The Council may discuss adjusting and rectifying the inverted duty structure for certain items, including printing and drawing ink, they said.

Suggestions also include correcting the inverted duty structure for solar water heaters and systems, along with finished leather and composition leather and the work contract provided to the government. These are expected to be part of the agenda for the meeting on June 28 and June 29 in Chandigarh.

Further, to provide a boost to the unorganised sector, the Council may extend the composition scheme to online sellers and also exempt them from compulsory registration norms, subject to certain conditions.

Currently, small businesses opting for the composition scheme are required to pay 1 per cent tax on their annual turnover, instead of calculating GST liability monthly, and are permitted to make only intra-state supplies. Any taxpayer whose turnover is less than Rs. 1.5 crore can opt for the scheme. However, Section 10(2)(d) of the CGST Act, 2017, restricts businesses or individuals registered under the scheme to sell through e-commerce platforms.

The GST law committee learnt to have discussed these challenges and proposed multiple steps to the Council to weed out the disparity between online and offline sellers with certain riders.

“Representations have also been received for allowing composition dealers to use e-commerce platforms. Due to existing restrictions, there is a lack of parity between online and offline sellers, thereby discouraging small sellers from operating on e-commerce platforms,” according to a source aware of the agenda. According to sources, exemptions will be subject to turnover on an all-India basis prescribed under the law.

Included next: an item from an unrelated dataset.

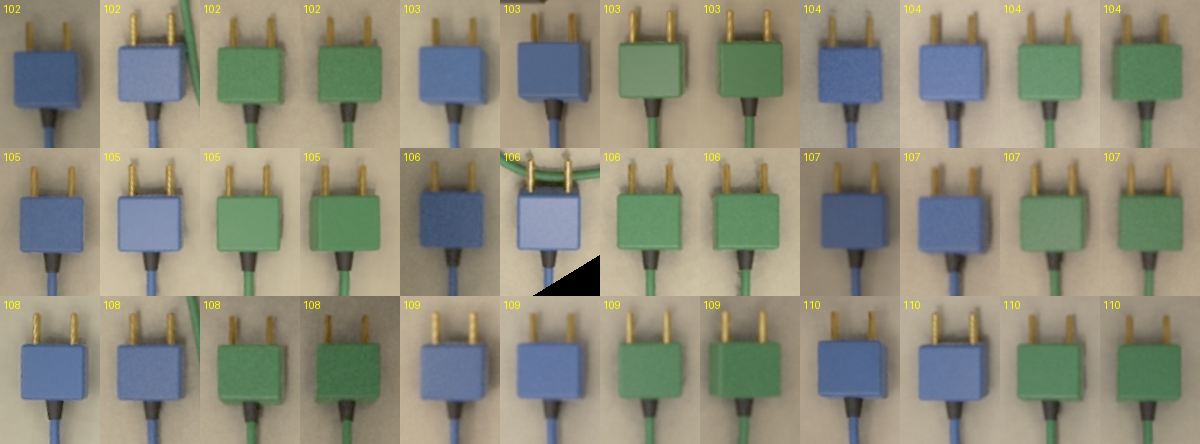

For example, small businesses having annual turnover up to Rs. 40 lakh and Rs. 20 lakh for goods and services, respectively (Rs. 20 lakh and Rs. 10 lakh in select states), could avail of this exemption. Those businesses may not be required to make any inter-state taxable supply. They will be required to declare PAN and principal place of business. “By the measures proposed, parity will be ensured between online and offline suppliers, which will give a major push to ease of doing business, especially for micro and small businesses, artisans, and women entrepreneurs working from homes by enabling them to sell their products through e-commerce platforms, the source said.